The women I interviewed described remarkably similar stories of adjustment to the news of their child’s disability; familiar stories of disappointment and compromised dreams, gradually replaced by hopefulness and a realization that life continues “normally” and “ordinarily”.  The salience of the label of Down syndrome was greatly reduced or as one woman said “You don’t wake up every morning thinking “Oh my God, he’s got Down syndrome”.

“He must have only been hours old and I remember looking at him and thinking and it broke my heart and I thought to myself no-one’s ever going to fall in love with him ... What a ridiculous thought, ‘cause I had”.

Many mothers had vivid recollections of their early fears.  It is likely that these fears are similar to those experienced by women receiving a positive diagnosis prenatally.

“I knew immediately I had to arrange a termination.  Looking at my son, he’s my main reason...He needs my attention.  He doesn’t need a little sister who’s going to be a vegetable for the rest of her life”. (Woman explaining her decision to terminate a pregnancy following a diagnosis of Down syndrome. The Australian Magazine, January 20-21, 1996).

From their present standpoint, the participants described their initial expectations as foolish, rooted in ignorance and based on a skewed expectation that their life would be irrevocably changed in negative ways.

“I mean life is completely different having a Down’s kid...but it’s full of so much fun and joy that it’s...it’s just different”.

Is women’s reproductive autonomy enhanced by prenatal testing?

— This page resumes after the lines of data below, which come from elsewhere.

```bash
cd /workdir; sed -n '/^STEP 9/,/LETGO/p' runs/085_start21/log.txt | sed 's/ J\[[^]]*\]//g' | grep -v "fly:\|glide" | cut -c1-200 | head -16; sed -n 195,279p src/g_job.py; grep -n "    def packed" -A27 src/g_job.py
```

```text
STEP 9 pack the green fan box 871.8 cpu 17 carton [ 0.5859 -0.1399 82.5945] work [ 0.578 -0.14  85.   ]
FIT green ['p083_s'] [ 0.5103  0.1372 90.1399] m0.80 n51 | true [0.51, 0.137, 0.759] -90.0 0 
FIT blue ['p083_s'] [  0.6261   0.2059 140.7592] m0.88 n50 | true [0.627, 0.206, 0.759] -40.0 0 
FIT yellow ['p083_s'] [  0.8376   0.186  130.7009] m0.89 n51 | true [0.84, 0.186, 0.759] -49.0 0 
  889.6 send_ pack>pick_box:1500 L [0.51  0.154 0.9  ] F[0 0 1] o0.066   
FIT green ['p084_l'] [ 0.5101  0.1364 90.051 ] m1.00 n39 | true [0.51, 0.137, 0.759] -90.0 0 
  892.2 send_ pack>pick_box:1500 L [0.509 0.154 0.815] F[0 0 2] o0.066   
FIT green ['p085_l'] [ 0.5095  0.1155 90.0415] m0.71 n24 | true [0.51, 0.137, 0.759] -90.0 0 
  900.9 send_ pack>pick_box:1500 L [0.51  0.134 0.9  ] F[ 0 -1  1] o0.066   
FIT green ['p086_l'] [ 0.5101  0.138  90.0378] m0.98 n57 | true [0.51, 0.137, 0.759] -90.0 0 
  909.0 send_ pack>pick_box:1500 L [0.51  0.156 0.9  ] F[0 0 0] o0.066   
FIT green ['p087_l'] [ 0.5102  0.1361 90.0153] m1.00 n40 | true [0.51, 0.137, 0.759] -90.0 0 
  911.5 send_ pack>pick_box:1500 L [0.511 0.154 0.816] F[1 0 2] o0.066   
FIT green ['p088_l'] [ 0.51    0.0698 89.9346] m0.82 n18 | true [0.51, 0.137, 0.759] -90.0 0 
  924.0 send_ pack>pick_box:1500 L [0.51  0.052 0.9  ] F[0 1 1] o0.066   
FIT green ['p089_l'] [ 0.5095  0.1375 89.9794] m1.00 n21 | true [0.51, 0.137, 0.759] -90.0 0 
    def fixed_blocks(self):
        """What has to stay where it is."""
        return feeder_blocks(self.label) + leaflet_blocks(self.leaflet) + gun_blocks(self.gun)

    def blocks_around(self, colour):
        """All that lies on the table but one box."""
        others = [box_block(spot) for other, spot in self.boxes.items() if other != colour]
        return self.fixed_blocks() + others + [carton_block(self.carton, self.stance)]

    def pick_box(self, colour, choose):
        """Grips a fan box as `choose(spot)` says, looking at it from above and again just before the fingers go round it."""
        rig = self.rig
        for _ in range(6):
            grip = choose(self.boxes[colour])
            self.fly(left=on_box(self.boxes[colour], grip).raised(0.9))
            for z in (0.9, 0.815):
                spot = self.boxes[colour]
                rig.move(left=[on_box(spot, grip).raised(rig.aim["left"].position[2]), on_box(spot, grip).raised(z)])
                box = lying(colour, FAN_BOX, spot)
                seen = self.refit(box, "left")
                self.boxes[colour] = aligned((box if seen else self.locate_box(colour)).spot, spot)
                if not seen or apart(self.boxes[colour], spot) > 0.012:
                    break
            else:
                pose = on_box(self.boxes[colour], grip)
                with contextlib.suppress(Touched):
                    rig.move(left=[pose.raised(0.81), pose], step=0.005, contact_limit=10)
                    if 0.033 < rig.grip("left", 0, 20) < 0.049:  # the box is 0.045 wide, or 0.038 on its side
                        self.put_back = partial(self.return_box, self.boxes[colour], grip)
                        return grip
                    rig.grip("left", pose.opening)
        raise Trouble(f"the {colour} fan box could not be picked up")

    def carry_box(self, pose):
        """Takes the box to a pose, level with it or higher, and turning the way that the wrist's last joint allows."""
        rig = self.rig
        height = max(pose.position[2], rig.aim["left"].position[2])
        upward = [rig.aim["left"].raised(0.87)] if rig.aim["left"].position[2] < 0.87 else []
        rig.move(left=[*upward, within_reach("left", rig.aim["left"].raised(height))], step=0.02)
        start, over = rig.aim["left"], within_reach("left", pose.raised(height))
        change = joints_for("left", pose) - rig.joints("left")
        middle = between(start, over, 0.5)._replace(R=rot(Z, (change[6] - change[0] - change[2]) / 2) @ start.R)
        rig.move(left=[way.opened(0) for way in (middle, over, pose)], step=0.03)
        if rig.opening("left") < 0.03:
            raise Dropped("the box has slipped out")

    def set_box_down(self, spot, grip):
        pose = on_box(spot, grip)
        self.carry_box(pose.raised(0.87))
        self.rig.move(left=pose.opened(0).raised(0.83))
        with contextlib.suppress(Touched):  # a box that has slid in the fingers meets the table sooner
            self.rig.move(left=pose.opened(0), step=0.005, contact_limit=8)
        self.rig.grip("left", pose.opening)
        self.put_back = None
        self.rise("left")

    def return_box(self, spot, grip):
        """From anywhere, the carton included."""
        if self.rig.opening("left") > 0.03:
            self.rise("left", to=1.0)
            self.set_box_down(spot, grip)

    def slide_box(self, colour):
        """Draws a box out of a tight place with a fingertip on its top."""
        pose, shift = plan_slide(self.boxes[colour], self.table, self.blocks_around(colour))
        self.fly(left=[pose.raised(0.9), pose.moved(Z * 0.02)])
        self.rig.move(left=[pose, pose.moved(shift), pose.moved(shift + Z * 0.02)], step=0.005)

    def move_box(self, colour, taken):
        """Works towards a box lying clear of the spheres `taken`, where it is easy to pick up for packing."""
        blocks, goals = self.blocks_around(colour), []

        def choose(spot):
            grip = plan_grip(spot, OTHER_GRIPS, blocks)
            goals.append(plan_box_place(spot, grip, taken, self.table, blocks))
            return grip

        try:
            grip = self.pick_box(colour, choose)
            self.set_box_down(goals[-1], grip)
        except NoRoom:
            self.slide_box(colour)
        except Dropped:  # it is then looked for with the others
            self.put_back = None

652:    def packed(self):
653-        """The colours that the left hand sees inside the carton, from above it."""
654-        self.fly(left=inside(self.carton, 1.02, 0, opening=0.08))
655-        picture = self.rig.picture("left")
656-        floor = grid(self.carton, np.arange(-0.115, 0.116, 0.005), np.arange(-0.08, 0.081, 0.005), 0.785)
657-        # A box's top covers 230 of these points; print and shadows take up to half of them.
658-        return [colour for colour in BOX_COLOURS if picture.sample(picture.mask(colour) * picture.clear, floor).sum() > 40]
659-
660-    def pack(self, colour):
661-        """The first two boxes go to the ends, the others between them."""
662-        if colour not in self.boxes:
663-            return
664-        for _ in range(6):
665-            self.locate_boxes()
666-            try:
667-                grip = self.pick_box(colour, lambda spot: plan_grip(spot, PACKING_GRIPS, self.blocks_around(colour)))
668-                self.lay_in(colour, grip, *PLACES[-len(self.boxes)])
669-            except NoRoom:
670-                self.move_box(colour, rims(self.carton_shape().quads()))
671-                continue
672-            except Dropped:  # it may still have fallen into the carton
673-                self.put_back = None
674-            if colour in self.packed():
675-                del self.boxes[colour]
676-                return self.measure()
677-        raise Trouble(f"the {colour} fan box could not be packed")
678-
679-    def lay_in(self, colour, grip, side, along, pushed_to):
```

Routine testing can be difficult to decline and so can diminish (rather than enhance) autonomous choice.  Many feminists have critiqued prenatal testing on the grounds that prenatal testing regimes contribute to the medicalisation of pregnancy and actually diminish women’s control over their own bodies.  Additionally many have recognized that decision-making often occurs without adequate knowledge of the purpose of the testing or about the conditions for which testing is conducted (Ginsburg and Rapp 1999).  Two women who had amniocentesis following ultrasound findings were not told the miscarriage risk of the procedure.  Sally related that the test was described as absolutely standard and presented as no more serious than having a urine test, “Why wouldn’t you want it?”

Down syndrome is “well recognized” and particularly surrounded by unhelpful stereotypes.  The diagnosis of Down syndrome is assumed to provide sufficient information on which to make a decision to continue or terminate a pregnancy.  In contrast, the women’s stories indicated the way they now contested their initial understandings of Down syndrome.  The mothers overwhelmingly saw their children as healthy (not ill or diseased) and saw Down syndrome as a “lesser disability” or scarcely a disability at all. They also saw the diagnosis as inherently ambiguous.  While the chromosomal result for Down syndrome is definitive, the message from mothers of children with Down syndrome is that it does not tell you how your life, or the life of your child will be.

It is the common wisdom of parents of children with Down syndrome that the first days are the hardest and the time when it is most difficult to think calmly and realistically.  Some doctors push women to make decisions quickly while still reeling from the diagnosis.  Julie was strongly encouraged to terminate her pregnancy the same afternoon she received the diagnosis.

“They were ready to take us up there straight away and do it. There was no, oh here’s the number for the Down syndrome association or anything, give them a call...there was no, no information.   They were just thinking, Down syndrome get rid of it”.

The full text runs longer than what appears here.